Ugo Rondinone è nato nel 1964 a Brunnen in Svizzera, vive e lavora a New York. La sua opera ricorre a un ampio spettro di possibilità espressive pur rimandando costantemente alle medesime tematiche esistenziali, indagate in ogni minima sfumatura. Si è avvalso della pittura, del video, della fotografia, della scultura e del suono, ma ha sempre dato a ogni suo lavoro un’impronta ambientale e un tono delicatamente melanconico.
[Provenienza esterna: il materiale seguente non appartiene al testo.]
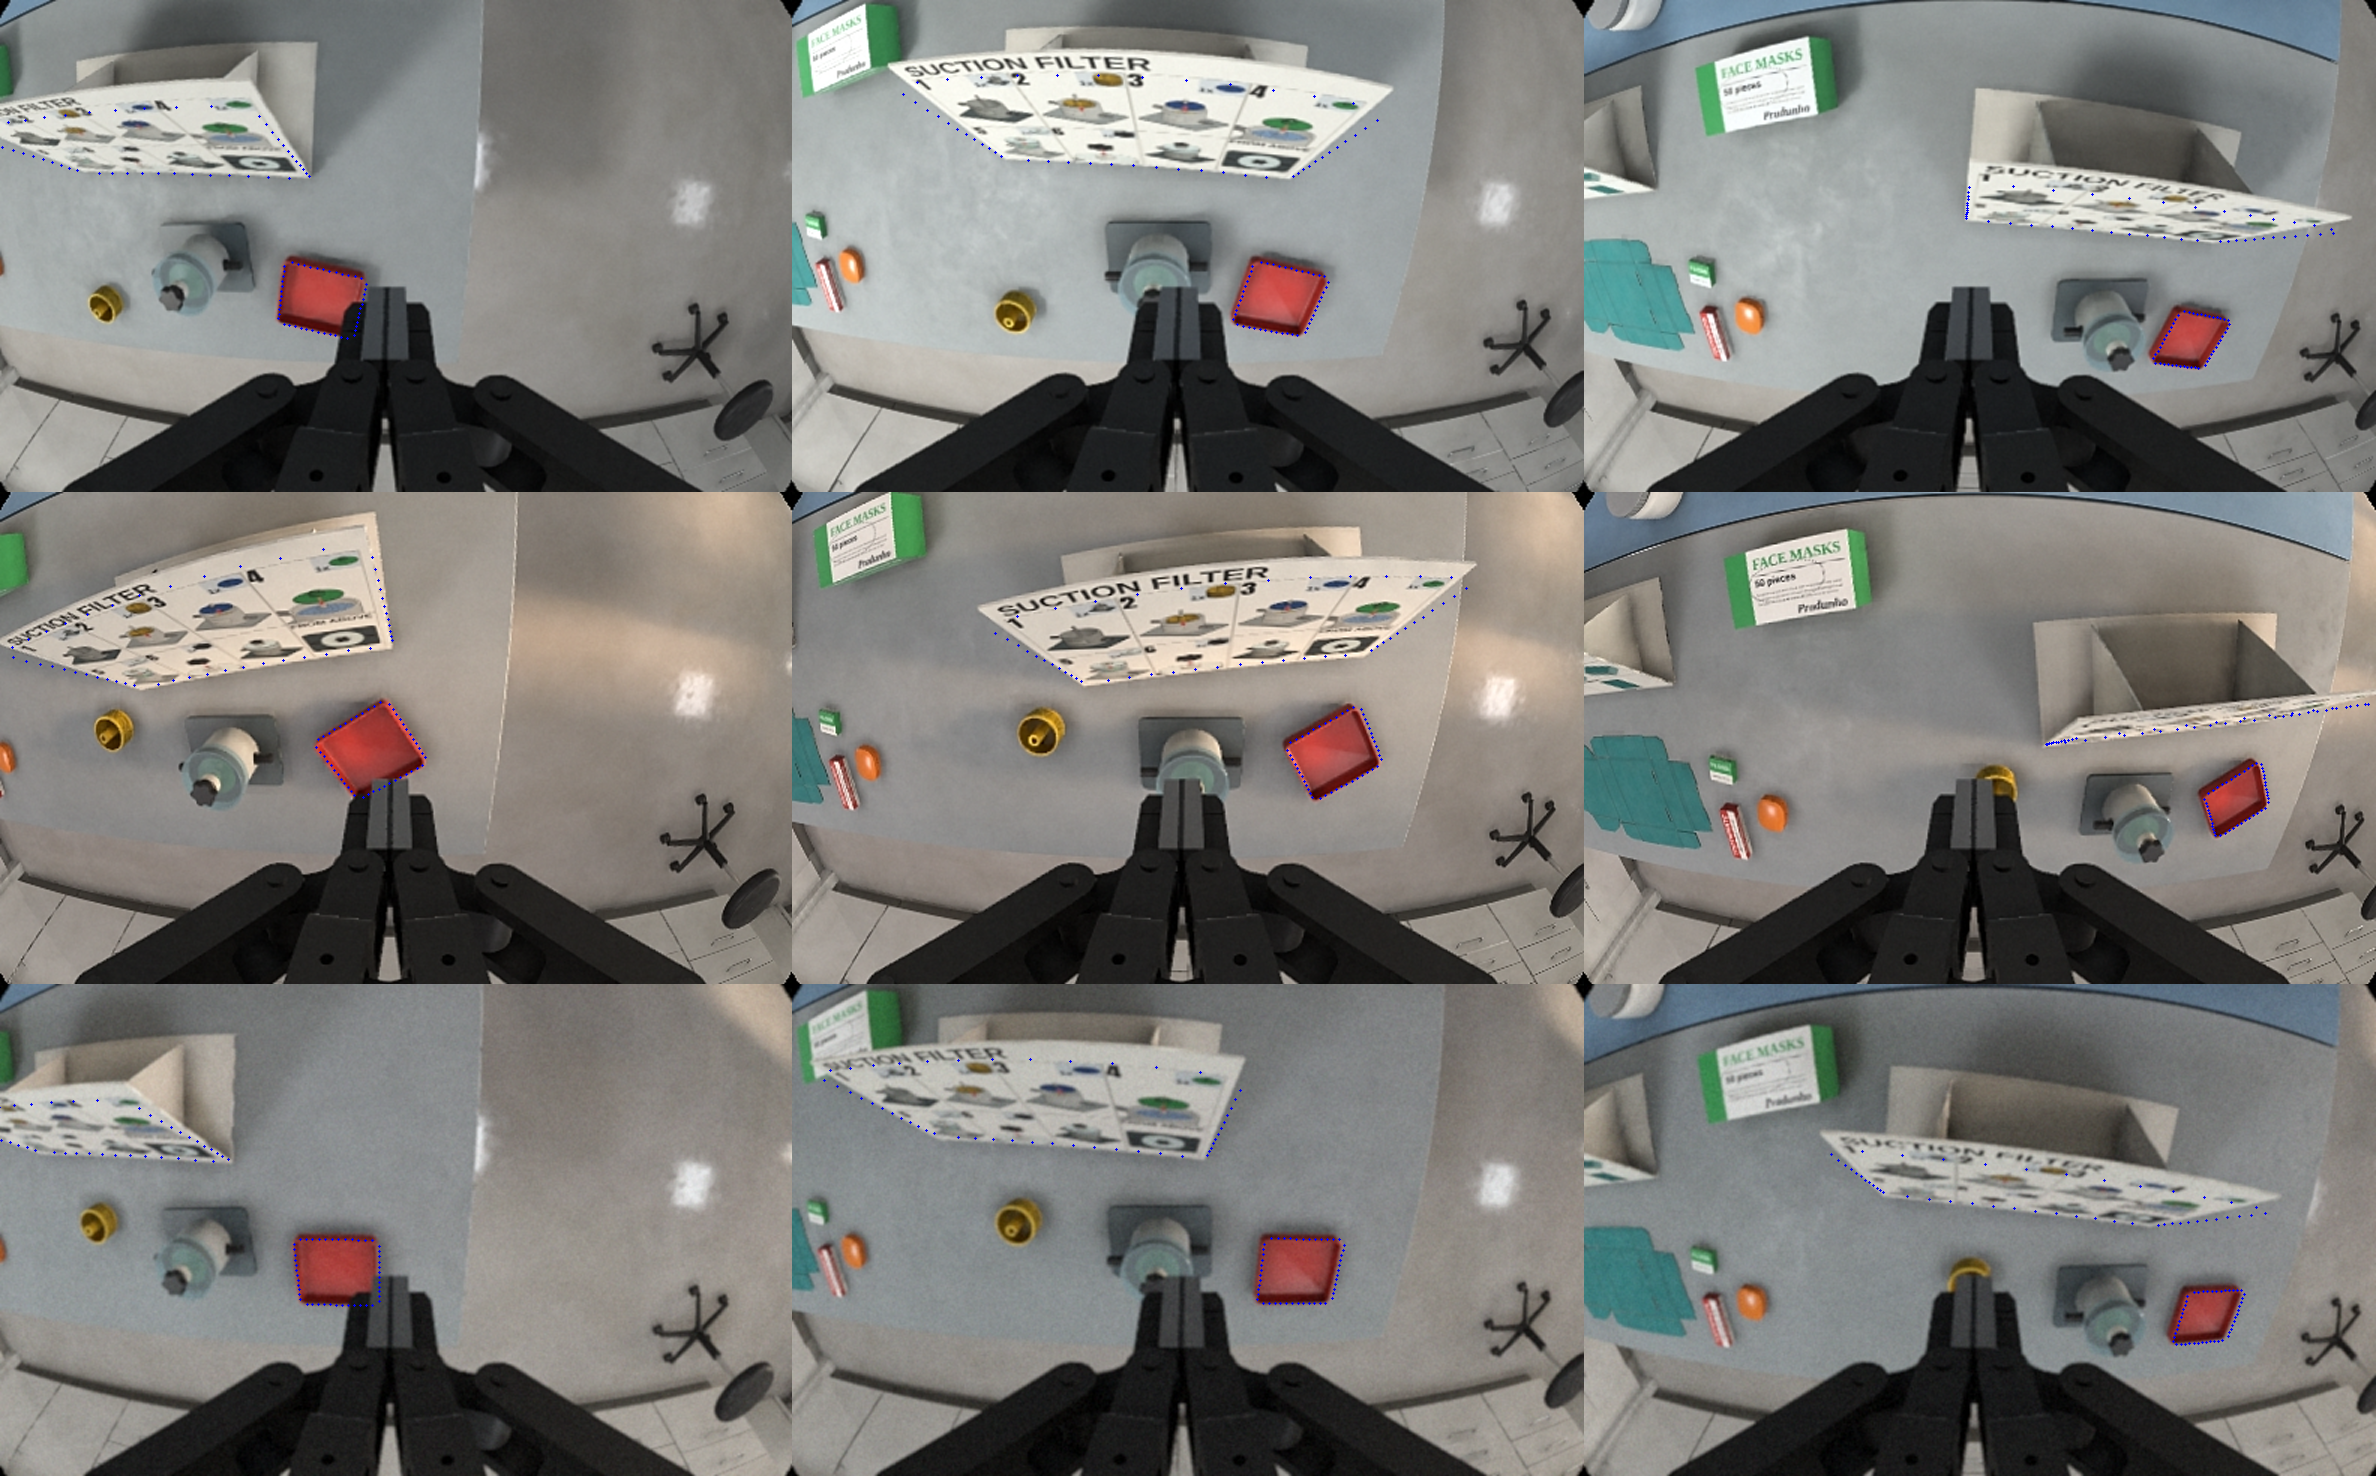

Ha realizzato quadri di grandi dimensioni di foreste in bianco e nero accompagnati da un commento sonoro che invade lo spazio e invita l’osservatore a partecipare al mistero e alla nostalgia che l’immagine pittorica trasmette. Lo stesso scenario diventa tridimensionale in I Never Sleep. I’ve Never Sleep at All. I’ve Never Had a Dream. All of That Could Be True (1999), un paesaggio composto da alberi privi di ogni aggettivazione coloristica poichè ricoperti di scotch scuro. Love Invents Us, Cry Me A River, Guided by Voices o Dog Days Are Over – sue celebri frasi – diventano insegne luminose con i colori dell’arcobaleno, destinate ad essere presentate all’esterno, sopra gli ingressi o i tetti delle sedi espositive. Ricorrenti sono anche alcuni elementi, quali i clown distesi a terra, la pelle nera che ricopre interi ambienti e i travestimenti negli scatti fotografici. In tutte le forme espressive è sempre possibile riconoscere la cifra personale dell’artista e il suo vocabolario, con cui continuamente riformula e riscrive il suo intimo mondo poetico. Ha tenuto mostre personali presso il Centre d’Art Contemporain di Ginevra (1996), Le Consortium di Digione (1997), l’Herzliya Museum of Contemporary Art a Herzliya, Israele (2001), il Musée National d’Art Moderne – Centre George Pompidou, a Parigi (2003), il Migros Museum, a Zurigo (2004). Ha inoltre partecipato, tra le altre, alla Biennale di San Paolo (1996), alla Biennale di Istanbul (1999) e alla storica mostra "Let’s Entertein" presso il Walker Art Center di Minneapolis (2000). Recentemente ha partecipato alla collettiva "EGOmania", alla Galleria Civica di Modena (2006). Tra le ultime mostre personali  si segnalano quelle tenute alla White Chapel di Londra e all’Ausstellungshalle zeitgenössische Kunst di Münster.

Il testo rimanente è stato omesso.